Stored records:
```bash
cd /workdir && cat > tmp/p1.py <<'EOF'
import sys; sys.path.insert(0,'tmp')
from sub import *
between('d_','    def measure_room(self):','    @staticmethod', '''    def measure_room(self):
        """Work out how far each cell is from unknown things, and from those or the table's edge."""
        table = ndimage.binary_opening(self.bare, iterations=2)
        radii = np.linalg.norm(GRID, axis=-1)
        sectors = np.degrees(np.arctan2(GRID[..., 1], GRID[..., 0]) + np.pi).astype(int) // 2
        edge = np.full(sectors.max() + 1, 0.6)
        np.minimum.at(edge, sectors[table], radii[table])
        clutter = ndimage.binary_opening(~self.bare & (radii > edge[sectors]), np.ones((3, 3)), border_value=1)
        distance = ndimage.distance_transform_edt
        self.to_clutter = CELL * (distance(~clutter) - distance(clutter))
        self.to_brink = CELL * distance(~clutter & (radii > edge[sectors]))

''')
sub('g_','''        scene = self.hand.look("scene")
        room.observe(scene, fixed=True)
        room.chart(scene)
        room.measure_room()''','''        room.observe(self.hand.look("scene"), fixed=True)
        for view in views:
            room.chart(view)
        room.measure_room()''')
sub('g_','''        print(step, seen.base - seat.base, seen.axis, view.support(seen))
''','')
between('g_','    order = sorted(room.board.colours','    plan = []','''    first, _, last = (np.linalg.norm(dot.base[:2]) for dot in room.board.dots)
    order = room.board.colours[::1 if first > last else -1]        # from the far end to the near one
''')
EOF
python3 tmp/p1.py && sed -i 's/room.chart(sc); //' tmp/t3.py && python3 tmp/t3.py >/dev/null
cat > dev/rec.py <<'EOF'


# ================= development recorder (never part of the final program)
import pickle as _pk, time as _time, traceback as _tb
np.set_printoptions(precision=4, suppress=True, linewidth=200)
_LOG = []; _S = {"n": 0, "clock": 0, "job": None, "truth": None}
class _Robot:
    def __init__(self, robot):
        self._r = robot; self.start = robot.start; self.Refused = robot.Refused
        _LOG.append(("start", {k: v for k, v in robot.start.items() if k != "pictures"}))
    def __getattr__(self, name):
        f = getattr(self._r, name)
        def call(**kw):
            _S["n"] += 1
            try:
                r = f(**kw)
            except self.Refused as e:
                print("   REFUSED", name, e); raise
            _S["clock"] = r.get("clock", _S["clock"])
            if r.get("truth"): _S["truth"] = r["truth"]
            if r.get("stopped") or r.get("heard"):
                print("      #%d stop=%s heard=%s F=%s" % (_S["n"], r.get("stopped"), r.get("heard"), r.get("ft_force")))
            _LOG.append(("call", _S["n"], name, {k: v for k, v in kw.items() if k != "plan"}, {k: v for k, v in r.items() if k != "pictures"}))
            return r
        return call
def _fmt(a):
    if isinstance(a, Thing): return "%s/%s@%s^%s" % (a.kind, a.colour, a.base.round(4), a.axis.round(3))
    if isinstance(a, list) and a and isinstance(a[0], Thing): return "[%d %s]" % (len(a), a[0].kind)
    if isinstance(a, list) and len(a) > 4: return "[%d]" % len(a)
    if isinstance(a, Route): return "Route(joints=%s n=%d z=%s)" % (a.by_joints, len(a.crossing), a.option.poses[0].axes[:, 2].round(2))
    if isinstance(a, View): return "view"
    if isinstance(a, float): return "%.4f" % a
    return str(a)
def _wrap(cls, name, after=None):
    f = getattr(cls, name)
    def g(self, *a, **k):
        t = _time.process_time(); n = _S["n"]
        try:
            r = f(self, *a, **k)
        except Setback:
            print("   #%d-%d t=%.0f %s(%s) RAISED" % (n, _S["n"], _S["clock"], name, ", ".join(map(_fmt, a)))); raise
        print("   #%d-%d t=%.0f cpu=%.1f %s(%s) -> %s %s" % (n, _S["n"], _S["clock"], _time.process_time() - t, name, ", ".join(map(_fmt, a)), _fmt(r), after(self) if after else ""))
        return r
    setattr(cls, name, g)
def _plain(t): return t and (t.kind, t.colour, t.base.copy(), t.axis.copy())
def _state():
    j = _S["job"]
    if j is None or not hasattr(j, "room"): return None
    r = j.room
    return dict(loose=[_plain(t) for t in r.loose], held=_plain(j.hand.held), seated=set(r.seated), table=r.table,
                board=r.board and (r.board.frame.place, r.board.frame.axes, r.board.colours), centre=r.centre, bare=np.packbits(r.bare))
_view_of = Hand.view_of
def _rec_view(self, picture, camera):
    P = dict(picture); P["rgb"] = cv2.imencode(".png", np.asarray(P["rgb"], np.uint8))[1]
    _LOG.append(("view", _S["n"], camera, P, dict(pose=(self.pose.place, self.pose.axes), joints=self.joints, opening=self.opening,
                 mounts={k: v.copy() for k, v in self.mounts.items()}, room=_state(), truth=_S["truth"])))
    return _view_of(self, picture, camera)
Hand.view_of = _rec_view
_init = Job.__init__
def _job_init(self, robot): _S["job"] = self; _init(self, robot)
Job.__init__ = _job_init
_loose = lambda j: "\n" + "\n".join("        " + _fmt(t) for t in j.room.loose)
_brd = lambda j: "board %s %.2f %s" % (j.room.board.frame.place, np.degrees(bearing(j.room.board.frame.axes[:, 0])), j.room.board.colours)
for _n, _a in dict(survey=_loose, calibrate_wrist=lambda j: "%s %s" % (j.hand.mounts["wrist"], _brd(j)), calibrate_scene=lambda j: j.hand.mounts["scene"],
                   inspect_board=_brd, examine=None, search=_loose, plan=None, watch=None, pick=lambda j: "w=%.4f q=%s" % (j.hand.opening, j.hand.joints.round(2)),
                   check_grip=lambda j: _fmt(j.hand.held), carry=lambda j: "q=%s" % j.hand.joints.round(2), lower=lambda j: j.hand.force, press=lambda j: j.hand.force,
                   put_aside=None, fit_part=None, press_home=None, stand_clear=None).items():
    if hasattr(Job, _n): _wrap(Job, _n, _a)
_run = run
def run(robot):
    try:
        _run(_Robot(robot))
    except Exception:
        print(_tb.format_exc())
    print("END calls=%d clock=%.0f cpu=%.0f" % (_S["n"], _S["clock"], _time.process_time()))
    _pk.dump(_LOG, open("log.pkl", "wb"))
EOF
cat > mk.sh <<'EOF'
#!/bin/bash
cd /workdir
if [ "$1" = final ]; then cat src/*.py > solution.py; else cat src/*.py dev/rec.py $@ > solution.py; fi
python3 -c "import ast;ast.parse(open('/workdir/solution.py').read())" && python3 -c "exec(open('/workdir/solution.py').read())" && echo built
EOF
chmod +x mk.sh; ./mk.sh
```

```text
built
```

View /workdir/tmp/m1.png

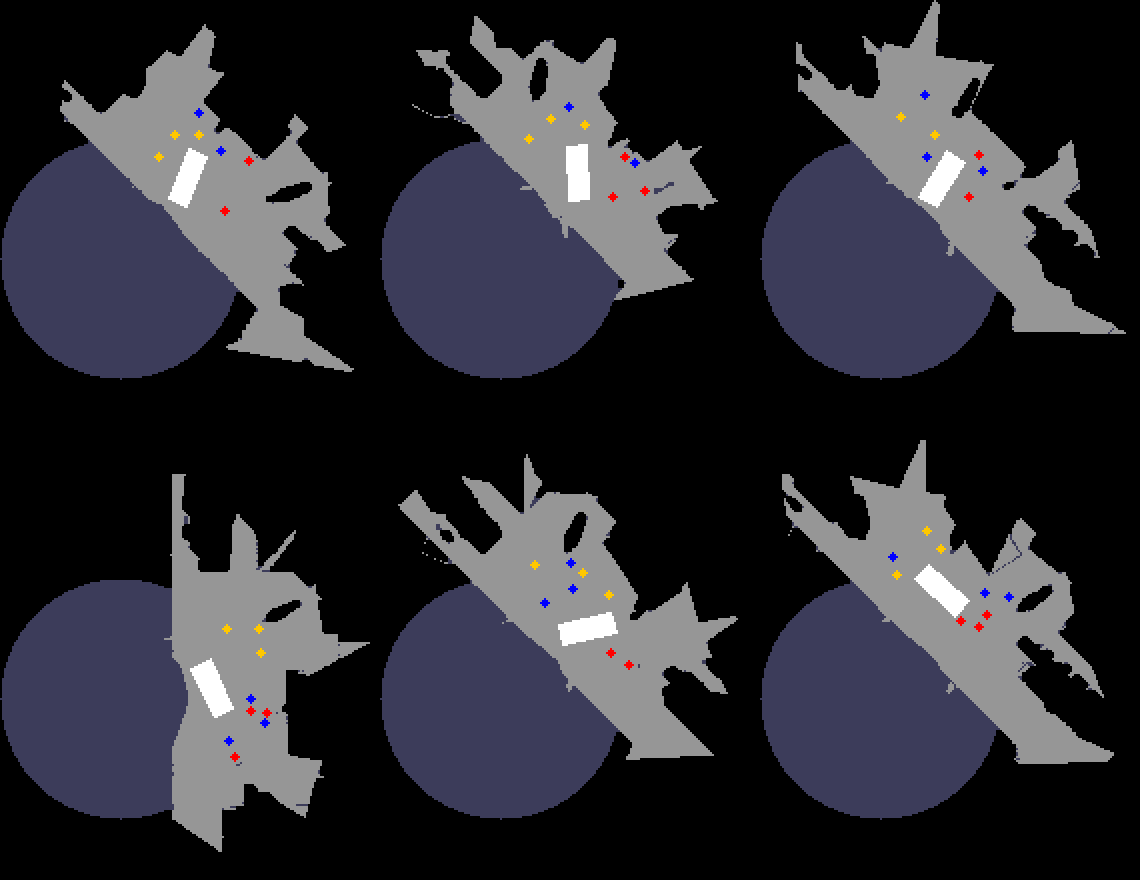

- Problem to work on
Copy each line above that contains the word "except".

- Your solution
            except self.Refused as e:
        except Setback:
    except Exception:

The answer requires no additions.